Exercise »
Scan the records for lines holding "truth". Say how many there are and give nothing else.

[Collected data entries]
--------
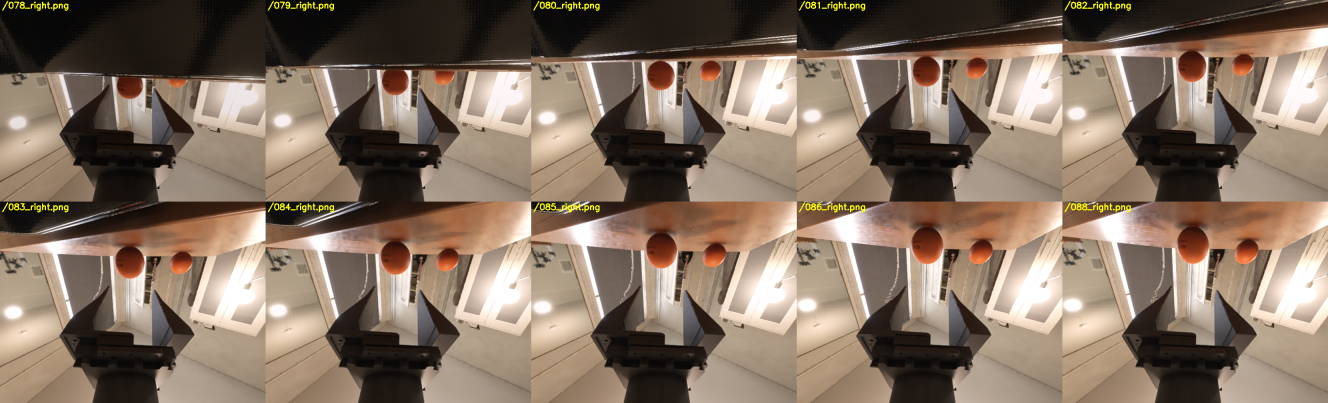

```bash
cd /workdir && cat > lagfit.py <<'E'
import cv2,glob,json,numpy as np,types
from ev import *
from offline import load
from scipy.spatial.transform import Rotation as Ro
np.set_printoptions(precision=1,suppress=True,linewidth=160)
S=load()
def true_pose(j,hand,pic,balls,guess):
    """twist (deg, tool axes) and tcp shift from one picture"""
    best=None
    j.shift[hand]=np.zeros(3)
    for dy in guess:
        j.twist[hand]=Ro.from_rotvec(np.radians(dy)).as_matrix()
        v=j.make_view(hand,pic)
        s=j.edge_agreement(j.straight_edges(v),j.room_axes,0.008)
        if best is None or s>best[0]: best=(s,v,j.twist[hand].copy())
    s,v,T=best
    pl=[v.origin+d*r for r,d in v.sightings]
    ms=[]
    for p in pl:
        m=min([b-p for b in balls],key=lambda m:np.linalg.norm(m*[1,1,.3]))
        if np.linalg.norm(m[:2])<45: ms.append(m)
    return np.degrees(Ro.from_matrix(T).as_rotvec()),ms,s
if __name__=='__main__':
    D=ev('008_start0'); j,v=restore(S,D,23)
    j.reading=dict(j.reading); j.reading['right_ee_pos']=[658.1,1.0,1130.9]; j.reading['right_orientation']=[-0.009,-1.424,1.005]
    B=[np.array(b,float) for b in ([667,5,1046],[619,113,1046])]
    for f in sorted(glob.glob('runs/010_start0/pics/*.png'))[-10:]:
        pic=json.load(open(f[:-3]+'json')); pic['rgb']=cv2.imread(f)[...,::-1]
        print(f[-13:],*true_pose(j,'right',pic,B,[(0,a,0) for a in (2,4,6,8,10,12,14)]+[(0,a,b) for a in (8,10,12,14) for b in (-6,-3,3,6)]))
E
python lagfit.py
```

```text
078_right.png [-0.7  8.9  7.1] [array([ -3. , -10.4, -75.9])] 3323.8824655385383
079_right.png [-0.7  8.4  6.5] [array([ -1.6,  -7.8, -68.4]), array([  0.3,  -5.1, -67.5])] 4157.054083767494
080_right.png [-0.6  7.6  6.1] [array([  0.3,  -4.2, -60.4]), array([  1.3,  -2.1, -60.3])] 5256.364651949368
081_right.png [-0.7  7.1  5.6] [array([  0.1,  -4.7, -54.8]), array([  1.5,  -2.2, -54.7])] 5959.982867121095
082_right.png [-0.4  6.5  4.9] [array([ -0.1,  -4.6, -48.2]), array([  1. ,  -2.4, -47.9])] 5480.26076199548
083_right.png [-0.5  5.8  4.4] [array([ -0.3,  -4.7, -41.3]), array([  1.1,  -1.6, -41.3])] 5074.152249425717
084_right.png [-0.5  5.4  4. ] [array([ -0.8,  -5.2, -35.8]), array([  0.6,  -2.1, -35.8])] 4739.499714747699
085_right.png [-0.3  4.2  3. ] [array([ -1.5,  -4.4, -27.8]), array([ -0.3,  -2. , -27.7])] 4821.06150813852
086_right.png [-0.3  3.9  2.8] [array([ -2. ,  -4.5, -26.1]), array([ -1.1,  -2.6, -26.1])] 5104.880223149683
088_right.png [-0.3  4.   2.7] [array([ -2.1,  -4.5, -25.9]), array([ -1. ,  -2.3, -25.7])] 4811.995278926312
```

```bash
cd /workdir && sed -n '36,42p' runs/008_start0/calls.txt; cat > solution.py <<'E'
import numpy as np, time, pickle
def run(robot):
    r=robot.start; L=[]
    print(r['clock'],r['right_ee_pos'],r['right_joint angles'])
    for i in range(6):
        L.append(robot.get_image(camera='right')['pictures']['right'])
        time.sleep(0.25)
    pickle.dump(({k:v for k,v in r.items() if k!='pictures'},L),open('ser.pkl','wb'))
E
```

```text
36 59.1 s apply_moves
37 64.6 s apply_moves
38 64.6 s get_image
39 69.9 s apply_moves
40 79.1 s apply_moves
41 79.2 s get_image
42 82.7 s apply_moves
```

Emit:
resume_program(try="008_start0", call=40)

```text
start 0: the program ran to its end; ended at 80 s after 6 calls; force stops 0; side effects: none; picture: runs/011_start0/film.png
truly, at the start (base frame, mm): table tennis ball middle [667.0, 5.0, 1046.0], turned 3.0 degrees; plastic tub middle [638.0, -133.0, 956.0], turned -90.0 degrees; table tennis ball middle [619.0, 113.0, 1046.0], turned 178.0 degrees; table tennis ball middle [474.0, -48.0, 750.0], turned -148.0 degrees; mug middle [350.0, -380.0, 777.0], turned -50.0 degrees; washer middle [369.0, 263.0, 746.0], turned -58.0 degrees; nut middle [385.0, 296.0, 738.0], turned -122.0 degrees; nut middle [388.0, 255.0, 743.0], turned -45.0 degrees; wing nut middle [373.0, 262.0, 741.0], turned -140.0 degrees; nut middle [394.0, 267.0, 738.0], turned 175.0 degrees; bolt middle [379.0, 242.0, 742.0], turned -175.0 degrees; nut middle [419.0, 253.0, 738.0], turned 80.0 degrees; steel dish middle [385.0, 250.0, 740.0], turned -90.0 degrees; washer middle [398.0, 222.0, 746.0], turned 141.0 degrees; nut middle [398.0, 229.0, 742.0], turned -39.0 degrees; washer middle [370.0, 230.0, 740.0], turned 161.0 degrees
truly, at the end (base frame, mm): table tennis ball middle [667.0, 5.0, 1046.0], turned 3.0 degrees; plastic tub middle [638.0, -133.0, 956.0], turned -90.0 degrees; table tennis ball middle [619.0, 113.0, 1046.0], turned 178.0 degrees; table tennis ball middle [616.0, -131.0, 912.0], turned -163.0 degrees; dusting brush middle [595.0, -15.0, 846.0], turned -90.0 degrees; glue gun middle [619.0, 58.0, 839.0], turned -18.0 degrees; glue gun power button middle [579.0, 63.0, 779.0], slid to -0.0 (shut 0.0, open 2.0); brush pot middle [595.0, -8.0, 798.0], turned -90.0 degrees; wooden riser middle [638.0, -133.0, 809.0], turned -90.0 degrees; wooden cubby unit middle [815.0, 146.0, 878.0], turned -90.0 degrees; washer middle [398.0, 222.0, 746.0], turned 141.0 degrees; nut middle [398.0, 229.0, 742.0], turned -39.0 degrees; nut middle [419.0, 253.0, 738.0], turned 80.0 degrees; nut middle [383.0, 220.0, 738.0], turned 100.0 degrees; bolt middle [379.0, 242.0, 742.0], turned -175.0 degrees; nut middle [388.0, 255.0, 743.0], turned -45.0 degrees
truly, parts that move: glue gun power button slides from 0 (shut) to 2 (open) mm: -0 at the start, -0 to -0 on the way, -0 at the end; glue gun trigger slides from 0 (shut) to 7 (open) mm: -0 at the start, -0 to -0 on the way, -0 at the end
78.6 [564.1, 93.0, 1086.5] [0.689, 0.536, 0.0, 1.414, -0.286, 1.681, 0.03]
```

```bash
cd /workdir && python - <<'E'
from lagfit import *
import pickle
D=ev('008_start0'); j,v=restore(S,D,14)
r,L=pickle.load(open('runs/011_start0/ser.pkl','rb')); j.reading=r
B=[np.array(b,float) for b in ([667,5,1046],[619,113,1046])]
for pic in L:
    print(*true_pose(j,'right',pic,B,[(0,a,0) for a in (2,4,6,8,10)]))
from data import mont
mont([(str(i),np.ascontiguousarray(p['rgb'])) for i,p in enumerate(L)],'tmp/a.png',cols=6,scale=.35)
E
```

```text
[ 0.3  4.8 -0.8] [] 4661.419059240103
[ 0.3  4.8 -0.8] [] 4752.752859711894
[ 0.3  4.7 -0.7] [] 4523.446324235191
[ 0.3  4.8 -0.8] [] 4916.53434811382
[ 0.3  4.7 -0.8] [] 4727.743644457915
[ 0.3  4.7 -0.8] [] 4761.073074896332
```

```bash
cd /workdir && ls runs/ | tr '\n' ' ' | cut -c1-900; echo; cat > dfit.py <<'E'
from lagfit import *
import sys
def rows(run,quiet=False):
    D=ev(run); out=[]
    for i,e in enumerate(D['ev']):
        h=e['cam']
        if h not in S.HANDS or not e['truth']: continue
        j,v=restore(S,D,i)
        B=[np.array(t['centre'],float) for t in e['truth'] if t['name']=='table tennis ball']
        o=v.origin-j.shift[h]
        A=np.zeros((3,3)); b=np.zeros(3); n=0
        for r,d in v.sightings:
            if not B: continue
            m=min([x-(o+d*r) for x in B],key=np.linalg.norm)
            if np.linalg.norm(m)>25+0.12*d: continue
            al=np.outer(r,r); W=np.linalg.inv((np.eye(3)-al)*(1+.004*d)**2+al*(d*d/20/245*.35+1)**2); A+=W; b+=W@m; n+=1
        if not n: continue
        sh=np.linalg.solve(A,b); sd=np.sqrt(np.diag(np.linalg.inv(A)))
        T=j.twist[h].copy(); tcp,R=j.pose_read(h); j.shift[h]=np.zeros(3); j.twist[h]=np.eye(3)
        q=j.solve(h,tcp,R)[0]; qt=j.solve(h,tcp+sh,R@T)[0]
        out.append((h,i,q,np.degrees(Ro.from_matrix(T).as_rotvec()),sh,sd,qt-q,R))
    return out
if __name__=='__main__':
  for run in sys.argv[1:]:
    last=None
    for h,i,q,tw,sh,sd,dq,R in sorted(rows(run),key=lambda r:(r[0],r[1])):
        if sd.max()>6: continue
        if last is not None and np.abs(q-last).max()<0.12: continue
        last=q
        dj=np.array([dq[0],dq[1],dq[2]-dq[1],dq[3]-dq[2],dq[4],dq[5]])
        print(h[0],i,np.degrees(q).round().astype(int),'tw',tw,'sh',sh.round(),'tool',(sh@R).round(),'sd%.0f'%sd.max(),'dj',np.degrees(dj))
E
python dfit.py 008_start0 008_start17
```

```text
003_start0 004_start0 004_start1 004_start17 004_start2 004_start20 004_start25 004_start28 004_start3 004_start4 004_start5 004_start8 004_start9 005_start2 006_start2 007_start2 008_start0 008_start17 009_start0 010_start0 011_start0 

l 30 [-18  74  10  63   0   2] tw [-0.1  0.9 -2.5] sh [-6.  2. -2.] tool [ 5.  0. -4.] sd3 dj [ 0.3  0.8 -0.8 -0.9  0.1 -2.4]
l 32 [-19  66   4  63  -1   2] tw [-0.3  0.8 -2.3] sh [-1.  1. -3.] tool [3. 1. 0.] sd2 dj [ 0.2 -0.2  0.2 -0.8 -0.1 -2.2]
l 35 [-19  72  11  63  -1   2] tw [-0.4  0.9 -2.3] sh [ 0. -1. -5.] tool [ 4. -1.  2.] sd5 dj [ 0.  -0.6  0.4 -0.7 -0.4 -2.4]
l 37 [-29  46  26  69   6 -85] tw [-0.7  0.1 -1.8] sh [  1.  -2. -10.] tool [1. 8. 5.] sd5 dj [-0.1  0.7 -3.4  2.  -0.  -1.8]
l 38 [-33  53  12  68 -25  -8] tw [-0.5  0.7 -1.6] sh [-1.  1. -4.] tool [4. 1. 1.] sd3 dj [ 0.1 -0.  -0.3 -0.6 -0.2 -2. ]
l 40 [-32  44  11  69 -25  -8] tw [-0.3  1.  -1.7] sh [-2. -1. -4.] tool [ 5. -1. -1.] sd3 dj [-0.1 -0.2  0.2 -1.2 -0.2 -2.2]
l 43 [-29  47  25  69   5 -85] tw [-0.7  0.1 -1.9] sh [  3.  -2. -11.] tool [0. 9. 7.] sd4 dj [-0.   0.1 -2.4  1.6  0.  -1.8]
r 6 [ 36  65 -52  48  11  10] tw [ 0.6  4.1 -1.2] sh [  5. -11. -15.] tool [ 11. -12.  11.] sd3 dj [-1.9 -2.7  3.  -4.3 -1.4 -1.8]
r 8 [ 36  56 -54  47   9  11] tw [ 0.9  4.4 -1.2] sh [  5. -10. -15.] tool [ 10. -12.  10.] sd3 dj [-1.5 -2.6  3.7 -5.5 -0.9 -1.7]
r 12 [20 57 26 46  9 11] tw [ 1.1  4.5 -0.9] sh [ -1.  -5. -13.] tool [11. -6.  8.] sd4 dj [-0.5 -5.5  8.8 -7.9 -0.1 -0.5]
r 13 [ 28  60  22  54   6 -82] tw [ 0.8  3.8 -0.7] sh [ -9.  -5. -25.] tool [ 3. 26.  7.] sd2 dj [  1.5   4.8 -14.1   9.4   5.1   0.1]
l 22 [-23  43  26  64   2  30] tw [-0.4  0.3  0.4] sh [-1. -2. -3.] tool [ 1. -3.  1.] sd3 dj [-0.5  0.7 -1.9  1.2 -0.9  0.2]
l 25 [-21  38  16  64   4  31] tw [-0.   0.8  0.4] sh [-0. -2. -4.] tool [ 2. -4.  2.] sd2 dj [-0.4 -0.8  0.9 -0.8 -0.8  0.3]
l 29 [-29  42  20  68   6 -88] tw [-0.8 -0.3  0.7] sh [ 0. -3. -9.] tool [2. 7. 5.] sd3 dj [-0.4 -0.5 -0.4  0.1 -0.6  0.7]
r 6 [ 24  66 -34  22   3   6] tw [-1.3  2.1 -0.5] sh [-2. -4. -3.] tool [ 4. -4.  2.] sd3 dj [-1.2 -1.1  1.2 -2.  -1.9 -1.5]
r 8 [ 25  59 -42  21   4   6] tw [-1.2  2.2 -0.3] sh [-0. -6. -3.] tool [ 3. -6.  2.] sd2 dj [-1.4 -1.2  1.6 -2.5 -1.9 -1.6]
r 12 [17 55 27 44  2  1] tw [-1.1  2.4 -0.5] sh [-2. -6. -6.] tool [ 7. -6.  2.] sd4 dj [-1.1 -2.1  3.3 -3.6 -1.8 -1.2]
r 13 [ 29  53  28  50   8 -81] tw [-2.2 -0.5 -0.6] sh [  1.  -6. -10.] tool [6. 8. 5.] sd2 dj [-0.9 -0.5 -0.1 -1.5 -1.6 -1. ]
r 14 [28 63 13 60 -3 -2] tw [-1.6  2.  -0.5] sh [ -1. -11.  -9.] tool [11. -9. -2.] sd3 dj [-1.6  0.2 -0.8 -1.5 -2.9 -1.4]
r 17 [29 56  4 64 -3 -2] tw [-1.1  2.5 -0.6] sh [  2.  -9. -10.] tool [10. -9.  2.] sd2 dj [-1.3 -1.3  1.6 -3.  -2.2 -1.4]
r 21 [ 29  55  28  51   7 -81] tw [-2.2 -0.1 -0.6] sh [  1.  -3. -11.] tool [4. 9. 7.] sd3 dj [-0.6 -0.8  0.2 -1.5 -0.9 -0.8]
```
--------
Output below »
2